Unless you can catch the sneaky bastard delivering the free papers, you don’t get a chance to stop the flow. Try setting a trap of nails or glass particles in front of your driveway, and maybe it will discontinue, but you face the possibility that the trap you set becomes your own problem, once you have forgotten about it. Or the neighbors’ kid flattens the tire on his/her bike and you are faced with explaining yourself to someone you thought was a friend.
If you are a walker, you’ll notice the papers in driveways and if they have been there for some time, it’s a disgusting mess. You don’t want to pick them up and throw them away, because there is a slight possibility the person who has received them may actually want them. I doubt it, but who wants to be the neighbor stealing the other neighbors’ paper? Even though there is no possibility the papers can be read in the condition they exist, to throw them away is an invasion of privacy. And, who wants to be the neighbor invading privacy?
I guess it’s hopeless, so I will go now. I need to make a sign.
Bake My Fish
‘Tis summer and shoes might not be worn. You can’t go into a food joint without shoes or a shirt. Can you go in with bare arms? It depends on the number of tattoos and/or needle marks, I suppose. As Americans, we have a Constitutional Right to Bare Arms. Tank tops are possibly acceptable if you are female (and in decent shape). If you are a fat guy with a serious belly protruding, you may want to rethink your wardrobe.
The wearing of baseball caps in an eating establishment is common these days. Why, I don’t know. Perhaps I am old-fashioned and think a cap should be removed, but I live in a somewhat “Redneck” area and it seems to me there is not a second thought with regard to baseball caps. Let’s not dwell on the amount of grime on the sweat band. What the heck, no one sees it. It’s there, digging into the forehead of the wearer, and most likely not healthy. I don’t have scientific proof as to how unsanitary it might be. Sweat and dirt are a gross combination, so there is probably evidence to suggest the touching of the rim and constant removing of the cap and replacing it could lead to some form of bacterial contamination. Then there is the running of the hand through the hair before replacing the cap. That cannot be good. If he (I say he because few women wear caps) goes to the rest room, the odds are not in your favor he is washing his hands after whatever bathroom activity he has completed (I’m amazed at the number of men who leave the latrine without doing so).
If the guy wearing the cap touches a chicken wing on the buffet bar and puts it back (unobserved by you), is that wing healthy?
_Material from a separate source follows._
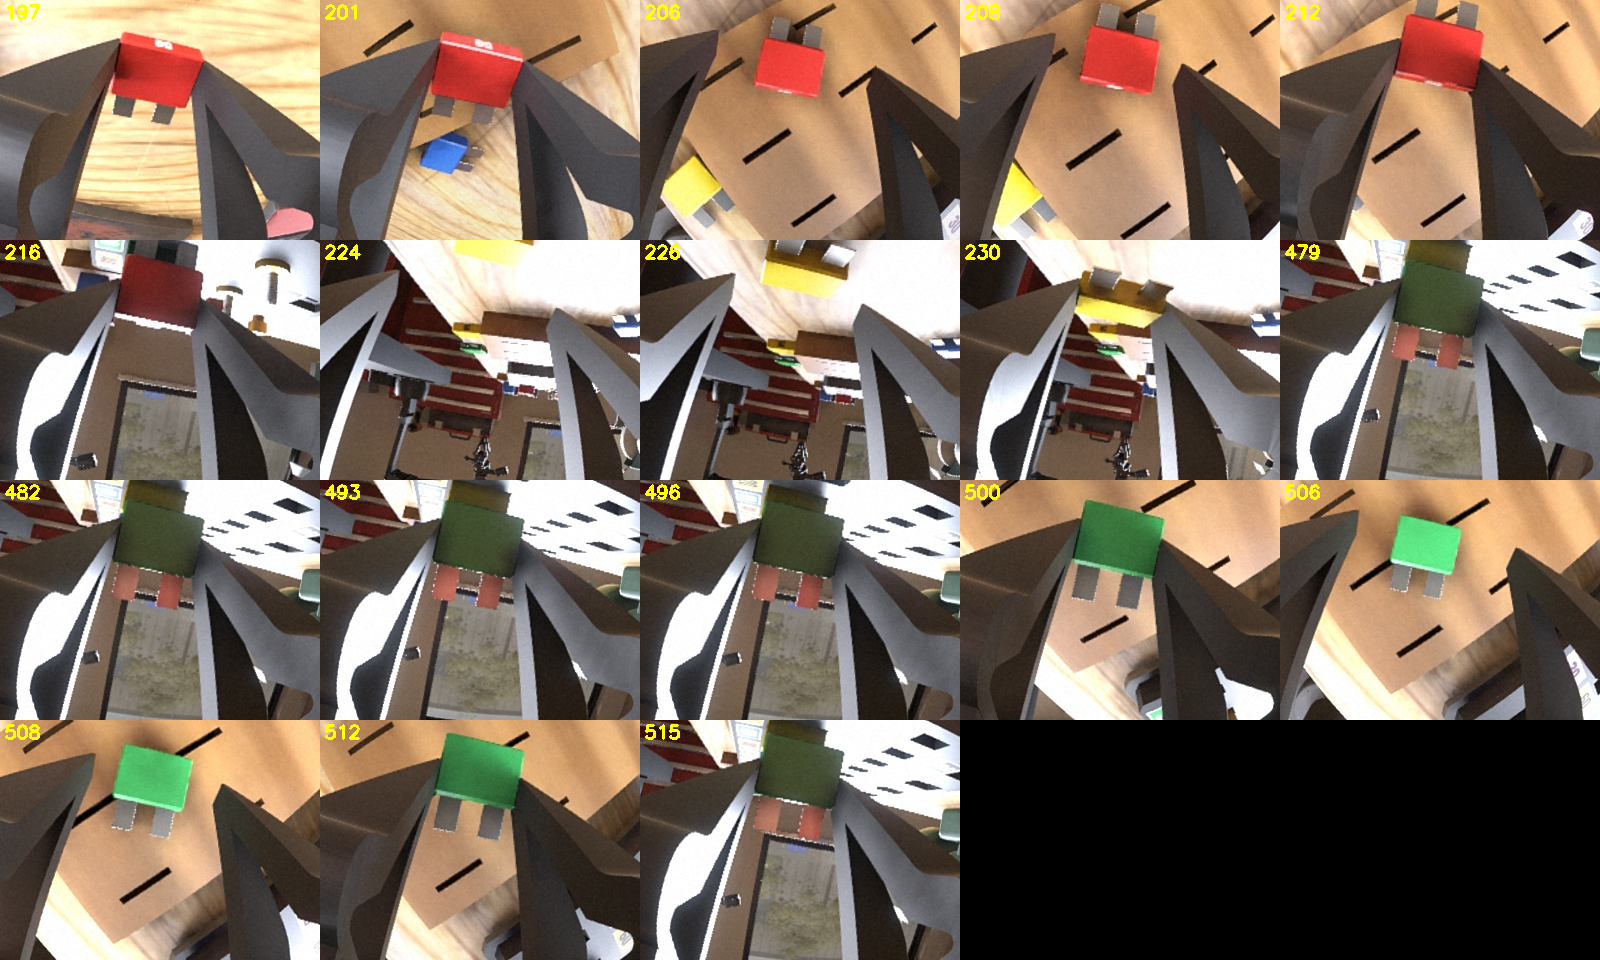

You won’t know until you are ill from the lack of sanitation, which you didn’t know was a problem because, “out of sight, out of mind.” No, you have to depend on your immune system filtering the bacteria he transmits while his fat ass is fingering the food.
It may be somewhat possible to determine the extent of contamination based on the stains on his T-shirt. If there are only a few, maybe it’s safe; however, if he just came in from the construction site and went directly to the all-you-can-eat bar without visiting the men’s room for a wash, you are in trouble. Should you spend your meal worrying about him washing? Most of us don’t. We trust the restaurant is clean and the patrons are thoughtful.
We do have the Right to Bare Arms. But, we don’t have the right to crap on our neighbors’ plate. Wearing a cap in a restaurant is inconsiderate to those who don’t. Then again, to regulate it is another form of Government intervention we can live without. As long as we survive the food-borne disease.